G6PD deficiency was mainly found in populations originating from tropical and subtropical areas of the world. The geographical distribution was similar to that of falciparum malaria, and suggested G6PD deficiency similar to the sickling trait owed its distribution to selection by this malaria organism [29]. The deficiency of G6PD is found in a belt extending from the Mediterranean area through Southwest Asia and India to Southeast Asia. Several epidemiological studies have identified pockets in Asia and the Middle East with prevalence of the disease as high as 62% in Kurdish Jews [30] and 31% in Northern Vietnam [31]. Frequency of G6PD deficiency varies worldwide among different ethnic groups ranging from 20 to 30% in Greece, 6% in Saudi Arabia, and 5.5% in South China [32]. In Africa, the prevalence of G6PD deficiency has been reported as high as 28.1% in Southwest Nigeria [33], 22.5% in Congo (Brazzaville) [34], 15.7% in Mali (Bamako) [35], 13.0% in Uganda [36], and 9.0−15.5% in Gabon [37]. Numerous reports have been published on this genetic disorder in various Asian countries like Indonesia [38], Thailand [39], Malaysia [40], Taiwan [41], Bangladesh [42], Pakistan [43, 44], China [45], and Myanmar [46]. In Southeast Asia, the prevalence of G6PD deficiency differs greatly by region and ethic group and variants are similarly diverse. For example, in Myanmar, Iwai et al. [47] found prevalence of G6PD deficiency as high as 10.8% for the Shan people, 7.3% in the dominant ethnic group the Burma, and absent in the Akha, despite a regional proximity to the Shan. Table 2 shows percentages of G6PD deficiency reported from several Mediterranean, African, and Asian countries. As evident from the table, the highest frequency of G6PD deficiency is in Mediterranean countries like Syria (30%) and Southwest Asia like Saudi Arabia (39.8%), but frequency is low in Southeast Asian countries like China (5.5%), Bangladesh (3.33–20%), Myanmar (10.8%), and Vietnam (2.3%).

tab2
Table 2: Percentage of G6PD deficiency in different populations.
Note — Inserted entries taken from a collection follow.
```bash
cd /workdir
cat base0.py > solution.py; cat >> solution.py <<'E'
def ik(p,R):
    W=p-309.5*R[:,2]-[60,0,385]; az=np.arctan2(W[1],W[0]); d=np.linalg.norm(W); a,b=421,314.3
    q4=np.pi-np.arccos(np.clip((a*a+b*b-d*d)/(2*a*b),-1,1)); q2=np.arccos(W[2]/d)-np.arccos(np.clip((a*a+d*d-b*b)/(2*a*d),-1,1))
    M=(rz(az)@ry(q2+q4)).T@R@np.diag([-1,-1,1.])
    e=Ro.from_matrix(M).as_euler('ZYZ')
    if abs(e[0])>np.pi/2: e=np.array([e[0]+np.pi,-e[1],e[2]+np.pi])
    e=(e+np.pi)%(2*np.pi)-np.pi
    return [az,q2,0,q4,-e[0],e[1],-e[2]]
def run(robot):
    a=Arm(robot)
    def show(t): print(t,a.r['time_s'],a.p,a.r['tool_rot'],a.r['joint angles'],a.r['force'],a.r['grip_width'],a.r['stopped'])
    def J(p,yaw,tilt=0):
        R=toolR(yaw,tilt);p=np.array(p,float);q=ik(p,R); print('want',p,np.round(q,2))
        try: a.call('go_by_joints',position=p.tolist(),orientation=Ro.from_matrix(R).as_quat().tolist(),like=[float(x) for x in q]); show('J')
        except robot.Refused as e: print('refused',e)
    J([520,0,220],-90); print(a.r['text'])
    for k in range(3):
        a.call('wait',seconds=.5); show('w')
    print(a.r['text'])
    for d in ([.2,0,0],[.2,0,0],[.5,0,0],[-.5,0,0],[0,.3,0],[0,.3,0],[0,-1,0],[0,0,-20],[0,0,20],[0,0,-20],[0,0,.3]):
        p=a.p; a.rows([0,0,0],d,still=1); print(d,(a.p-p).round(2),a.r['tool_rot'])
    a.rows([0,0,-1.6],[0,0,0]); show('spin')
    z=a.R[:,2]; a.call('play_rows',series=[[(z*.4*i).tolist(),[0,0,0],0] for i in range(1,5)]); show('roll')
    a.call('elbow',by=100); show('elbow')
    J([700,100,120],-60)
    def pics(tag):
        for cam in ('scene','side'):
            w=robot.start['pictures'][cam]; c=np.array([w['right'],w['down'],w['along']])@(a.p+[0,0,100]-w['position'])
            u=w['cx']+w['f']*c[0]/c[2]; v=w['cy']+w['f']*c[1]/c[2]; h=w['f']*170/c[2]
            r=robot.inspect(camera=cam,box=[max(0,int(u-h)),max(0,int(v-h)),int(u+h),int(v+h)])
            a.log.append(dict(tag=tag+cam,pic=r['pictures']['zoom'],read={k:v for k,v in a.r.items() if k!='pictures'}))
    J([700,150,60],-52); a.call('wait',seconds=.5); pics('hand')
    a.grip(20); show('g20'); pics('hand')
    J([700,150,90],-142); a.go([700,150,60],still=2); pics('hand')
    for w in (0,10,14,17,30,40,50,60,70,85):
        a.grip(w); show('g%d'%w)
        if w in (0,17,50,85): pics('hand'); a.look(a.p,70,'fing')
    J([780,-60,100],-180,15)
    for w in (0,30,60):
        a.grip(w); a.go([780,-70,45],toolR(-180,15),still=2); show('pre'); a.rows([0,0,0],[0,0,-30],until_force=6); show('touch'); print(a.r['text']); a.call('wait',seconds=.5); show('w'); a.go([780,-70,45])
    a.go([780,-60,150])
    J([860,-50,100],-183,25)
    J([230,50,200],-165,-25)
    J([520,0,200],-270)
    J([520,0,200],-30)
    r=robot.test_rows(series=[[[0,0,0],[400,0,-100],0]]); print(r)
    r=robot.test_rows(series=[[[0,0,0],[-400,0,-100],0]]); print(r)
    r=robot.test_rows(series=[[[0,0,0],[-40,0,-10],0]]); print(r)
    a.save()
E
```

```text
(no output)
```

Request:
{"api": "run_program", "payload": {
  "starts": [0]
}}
Investigations of enzyme in different human populations have shown more than 300 variants, and most of them are relatively rare, but some have appreciable frequencies in certain localized populations [48, 49]. So far several different G6PD variants are reported from India, namely, G6PD* Mediterranean, G6PD* Orissa, G6PD* Andhra Pradesh, G6PD*Cutch, G6PD* Jammu, G6PD* Kerala-Kalyan, G6PD*Porbandar, G6PD*Chatham, G6PD* Insuli, G6PD*Coimbra, and G6PD*West Bengal have been reported from India.

Early detection and prevention is the key strategy to successful management and control of G6PD deficiency. Genetic counseling, prenatal diagnosis, health education, and public awareness can provide benefits by way of preventive genetics to the affected individuals and their families. It is emphasized that there is further need to evaluate the clinical and prognostic aspects of the G6PD enzyme deficiency among the population of Eastern Uttar Pradesh, which will yield some definite insights into this genetic health problem in Uttar Pradesh.

Acknowledgments

The authors are grateful to the scheduled caste population of Uttar Pradesh, who participated in this study and without their cooperation this study could not be completed. The financial support from the University Grants Commission, New Delhi (Grant no. 39–968/2010(SR)) to P. Kumar is gratefully acknowledged.